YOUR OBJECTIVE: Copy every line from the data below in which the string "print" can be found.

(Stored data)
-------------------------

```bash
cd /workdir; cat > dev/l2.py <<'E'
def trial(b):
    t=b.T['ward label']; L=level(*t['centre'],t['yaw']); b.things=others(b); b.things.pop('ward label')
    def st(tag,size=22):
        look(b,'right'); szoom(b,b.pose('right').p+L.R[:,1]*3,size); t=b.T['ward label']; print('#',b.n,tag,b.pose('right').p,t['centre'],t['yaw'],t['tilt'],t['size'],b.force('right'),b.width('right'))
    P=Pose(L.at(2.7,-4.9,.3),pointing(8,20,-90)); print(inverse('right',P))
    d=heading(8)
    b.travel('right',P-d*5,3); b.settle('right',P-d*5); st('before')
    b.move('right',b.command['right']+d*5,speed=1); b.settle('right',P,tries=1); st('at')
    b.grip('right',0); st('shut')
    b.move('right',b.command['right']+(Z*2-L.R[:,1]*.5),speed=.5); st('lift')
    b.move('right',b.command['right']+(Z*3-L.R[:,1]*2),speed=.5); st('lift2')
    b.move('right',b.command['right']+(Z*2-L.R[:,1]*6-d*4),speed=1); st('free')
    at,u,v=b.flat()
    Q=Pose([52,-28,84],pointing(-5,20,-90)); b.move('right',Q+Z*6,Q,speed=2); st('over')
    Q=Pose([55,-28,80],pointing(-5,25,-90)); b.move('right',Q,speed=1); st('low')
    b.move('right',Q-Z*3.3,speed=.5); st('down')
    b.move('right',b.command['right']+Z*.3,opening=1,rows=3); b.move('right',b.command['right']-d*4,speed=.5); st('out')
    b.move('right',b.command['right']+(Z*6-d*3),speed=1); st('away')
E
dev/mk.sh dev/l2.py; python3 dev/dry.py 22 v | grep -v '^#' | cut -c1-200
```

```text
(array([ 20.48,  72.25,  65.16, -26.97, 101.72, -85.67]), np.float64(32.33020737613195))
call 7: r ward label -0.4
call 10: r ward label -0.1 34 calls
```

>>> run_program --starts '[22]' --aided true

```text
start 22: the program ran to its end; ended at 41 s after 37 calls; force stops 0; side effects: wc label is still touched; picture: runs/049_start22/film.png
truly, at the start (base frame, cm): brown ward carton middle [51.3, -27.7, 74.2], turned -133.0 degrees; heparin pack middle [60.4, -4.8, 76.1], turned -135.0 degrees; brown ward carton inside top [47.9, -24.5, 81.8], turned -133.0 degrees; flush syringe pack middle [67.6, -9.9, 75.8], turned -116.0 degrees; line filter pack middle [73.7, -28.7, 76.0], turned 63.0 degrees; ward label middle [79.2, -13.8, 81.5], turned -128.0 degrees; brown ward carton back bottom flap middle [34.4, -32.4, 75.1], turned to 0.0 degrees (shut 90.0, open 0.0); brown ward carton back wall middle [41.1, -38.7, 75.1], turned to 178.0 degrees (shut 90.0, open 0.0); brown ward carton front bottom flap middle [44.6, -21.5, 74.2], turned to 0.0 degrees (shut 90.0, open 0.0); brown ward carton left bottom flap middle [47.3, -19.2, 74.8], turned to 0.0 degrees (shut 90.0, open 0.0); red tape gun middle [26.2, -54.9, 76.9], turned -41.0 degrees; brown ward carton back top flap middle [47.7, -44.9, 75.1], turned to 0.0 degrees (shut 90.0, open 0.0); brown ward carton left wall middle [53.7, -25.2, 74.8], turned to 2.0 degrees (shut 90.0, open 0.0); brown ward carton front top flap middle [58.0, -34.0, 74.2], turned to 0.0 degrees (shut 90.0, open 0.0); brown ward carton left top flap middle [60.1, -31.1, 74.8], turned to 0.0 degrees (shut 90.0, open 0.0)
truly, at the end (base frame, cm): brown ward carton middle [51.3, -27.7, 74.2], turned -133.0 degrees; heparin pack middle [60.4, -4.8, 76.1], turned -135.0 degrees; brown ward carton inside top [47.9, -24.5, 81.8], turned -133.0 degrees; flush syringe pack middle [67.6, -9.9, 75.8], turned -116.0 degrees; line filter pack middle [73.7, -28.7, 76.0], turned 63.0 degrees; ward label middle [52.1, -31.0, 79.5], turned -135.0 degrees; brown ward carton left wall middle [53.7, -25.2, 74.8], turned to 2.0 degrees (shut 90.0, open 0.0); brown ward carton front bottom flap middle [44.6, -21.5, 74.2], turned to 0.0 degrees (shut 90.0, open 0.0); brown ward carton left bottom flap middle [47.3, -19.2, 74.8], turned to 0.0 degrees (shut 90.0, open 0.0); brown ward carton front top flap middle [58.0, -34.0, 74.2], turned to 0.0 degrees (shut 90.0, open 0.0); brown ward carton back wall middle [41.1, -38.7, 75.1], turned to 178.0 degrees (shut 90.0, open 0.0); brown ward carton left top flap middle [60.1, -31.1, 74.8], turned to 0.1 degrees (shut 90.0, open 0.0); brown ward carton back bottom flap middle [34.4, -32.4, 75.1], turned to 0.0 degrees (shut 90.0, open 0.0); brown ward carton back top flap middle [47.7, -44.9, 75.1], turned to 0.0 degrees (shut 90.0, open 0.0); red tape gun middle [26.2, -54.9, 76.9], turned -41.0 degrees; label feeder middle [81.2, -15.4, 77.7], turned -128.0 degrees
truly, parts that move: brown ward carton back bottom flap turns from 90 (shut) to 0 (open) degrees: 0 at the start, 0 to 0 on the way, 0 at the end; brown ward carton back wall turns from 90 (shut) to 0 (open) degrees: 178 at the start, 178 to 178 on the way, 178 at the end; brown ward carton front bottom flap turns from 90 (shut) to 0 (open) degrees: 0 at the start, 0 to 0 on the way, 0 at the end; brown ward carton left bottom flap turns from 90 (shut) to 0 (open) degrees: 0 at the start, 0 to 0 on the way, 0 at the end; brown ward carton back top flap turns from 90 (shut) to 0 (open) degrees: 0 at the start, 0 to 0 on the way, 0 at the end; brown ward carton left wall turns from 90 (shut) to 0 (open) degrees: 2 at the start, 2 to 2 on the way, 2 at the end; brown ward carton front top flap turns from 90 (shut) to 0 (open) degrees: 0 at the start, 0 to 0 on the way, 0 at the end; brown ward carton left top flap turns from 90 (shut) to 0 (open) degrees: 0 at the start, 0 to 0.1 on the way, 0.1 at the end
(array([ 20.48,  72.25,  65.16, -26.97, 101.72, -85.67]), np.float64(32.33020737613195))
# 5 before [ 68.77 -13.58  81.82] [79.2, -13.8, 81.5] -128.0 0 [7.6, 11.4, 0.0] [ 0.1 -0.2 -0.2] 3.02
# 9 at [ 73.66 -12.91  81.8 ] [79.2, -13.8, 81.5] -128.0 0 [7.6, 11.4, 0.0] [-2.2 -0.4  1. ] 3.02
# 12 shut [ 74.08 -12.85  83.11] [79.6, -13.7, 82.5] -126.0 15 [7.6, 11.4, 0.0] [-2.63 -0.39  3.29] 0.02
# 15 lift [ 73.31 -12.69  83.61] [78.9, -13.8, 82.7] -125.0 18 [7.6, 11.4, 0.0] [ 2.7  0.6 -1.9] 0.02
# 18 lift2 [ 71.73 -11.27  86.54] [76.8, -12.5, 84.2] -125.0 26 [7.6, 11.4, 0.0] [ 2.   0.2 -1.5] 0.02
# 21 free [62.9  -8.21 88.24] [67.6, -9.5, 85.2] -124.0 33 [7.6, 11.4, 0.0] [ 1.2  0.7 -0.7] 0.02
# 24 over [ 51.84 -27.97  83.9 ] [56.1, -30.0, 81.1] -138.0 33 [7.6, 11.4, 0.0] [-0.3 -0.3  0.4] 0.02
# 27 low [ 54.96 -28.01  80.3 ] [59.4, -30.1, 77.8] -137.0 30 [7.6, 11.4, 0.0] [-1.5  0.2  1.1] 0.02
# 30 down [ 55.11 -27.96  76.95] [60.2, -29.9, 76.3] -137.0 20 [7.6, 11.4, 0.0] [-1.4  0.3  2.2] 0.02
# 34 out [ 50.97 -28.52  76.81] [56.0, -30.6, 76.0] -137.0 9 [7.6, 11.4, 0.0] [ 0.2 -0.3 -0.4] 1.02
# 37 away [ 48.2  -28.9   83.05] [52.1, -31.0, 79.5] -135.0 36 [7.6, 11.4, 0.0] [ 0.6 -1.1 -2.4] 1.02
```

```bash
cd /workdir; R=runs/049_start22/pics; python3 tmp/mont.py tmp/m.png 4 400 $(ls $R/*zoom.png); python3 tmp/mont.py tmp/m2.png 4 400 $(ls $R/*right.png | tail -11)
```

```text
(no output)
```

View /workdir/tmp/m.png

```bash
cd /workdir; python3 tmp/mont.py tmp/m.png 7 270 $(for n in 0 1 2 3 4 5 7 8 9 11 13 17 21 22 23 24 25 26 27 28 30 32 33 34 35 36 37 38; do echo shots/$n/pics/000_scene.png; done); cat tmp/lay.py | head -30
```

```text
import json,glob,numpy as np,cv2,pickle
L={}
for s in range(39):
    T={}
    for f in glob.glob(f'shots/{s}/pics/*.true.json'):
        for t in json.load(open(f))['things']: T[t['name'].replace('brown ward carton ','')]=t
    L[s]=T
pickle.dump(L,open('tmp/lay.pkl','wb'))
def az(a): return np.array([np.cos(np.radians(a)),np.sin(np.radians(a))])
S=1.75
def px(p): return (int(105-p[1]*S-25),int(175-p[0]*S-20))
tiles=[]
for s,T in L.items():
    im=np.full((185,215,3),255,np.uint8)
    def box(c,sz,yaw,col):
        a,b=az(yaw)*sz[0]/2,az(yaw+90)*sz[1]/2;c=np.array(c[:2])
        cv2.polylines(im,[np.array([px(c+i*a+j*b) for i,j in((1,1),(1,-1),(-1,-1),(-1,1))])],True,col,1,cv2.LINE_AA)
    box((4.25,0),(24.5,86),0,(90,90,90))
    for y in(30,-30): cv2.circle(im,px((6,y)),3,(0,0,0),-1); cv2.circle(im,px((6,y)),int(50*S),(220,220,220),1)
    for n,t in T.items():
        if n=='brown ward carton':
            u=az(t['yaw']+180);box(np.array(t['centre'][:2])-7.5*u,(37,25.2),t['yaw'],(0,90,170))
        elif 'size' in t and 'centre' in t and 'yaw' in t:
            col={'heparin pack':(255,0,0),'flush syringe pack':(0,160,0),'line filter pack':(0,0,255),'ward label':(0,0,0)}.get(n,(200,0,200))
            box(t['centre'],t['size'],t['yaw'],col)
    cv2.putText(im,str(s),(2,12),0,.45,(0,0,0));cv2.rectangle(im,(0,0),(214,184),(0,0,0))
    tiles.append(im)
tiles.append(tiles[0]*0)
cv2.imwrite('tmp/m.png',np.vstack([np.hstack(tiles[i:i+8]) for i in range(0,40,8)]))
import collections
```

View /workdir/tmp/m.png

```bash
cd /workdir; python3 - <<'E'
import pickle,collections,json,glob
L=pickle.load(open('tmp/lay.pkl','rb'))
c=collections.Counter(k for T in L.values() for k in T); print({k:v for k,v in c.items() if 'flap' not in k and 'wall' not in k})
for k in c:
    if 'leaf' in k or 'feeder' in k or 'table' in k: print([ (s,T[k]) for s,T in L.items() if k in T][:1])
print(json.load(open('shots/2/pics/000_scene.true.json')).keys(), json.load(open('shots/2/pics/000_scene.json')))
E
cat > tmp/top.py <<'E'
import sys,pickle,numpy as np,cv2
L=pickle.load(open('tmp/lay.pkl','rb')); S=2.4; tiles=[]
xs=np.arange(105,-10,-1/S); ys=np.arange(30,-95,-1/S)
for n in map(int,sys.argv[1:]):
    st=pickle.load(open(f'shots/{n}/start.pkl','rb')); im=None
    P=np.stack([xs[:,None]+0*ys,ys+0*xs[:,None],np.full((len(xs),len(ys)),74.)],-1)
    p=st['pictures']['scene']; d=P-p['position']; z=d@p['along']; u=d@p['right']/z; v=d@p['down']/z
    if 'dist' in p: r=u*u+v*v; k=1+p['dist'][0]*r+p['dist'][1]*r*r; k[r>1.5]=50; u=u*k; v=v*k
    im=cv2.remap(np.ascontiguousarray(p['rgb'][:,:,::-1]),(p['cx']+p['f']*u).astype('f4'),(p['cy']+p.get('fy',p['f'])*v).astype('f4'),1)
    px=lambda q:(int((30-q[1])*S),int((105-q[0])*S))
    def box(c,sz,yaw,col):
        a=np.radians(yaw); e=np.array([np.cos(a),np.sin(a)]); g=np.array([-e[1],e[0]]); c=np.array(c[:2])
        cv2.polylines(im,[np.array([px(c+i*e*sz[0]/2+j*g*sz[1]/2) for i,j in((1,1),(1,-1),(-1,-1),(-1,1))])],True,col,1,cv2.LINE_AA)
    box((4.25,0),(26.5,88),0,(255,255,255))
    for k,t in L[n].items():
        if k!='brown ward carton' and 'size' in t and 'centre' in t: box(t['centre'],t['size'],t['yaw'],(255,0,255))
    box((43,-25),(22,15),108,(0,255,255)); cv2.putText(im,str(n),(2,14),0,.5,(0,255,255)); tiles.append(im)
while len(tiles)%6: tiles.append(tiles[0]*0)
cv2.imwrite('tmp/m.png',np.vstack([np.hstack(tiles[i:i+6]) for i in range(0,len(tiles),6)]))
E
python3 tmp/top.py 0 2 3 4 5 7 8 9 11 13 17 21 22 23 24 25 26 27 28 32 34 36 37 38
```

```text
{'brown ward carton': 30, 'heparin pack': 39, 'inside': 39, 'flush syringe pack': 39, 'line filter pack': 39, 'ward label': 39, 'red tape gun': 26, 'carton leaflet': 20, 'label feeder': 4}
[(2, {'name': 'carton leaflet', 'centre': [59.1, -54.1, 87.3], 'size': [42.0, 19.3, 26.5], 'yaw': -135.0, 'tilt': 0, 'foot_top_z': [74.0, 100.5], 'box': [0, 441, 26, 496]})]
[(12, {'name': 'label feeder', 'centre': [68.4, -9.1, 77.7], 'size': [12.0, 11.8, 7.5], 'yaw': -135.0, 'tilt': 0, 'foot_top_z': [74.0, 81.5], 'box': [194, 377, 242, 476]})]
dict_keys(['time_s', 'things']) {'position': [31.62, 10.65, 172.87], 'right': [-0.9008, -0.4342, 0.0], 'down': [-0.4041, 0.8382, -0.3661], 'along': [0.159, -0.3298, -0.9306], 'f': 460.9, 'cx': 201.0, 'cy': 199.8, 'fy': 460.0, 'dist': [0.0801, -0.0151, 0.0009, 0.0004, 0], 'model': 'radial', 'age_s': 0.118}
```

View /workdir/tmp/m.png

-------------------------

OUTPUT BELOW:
        look(b,'right'); szoom(b,b.pose('right').p+L.R[:,1]*3,size); t=b.T['ward label']; print('#',b.n,tag,b.pose('right').p,t['centre'],t['yaw'],t['tilt'],t['size'],b.force('right'),b.width('right'))
    P=Pose(L.at(2.7,-4.9,.3),pointing(8,20,-90)); print(inverse('right',P))
c=collections.Counter(k for T in L.values() for k in T); print({k:v for k,v in c.items() if 'flap' not in k and 'wall' not in k})
    if 'leaf' in k or 'feeder' in k or 'table' in k: print([ (s,T[k]) for s,T in L.items() if k in T][:1])
print(json.load(open('shots/2/pics/000_scene.true.json')).keys(), json.load(open('shots/2/pics/000_scene.json')))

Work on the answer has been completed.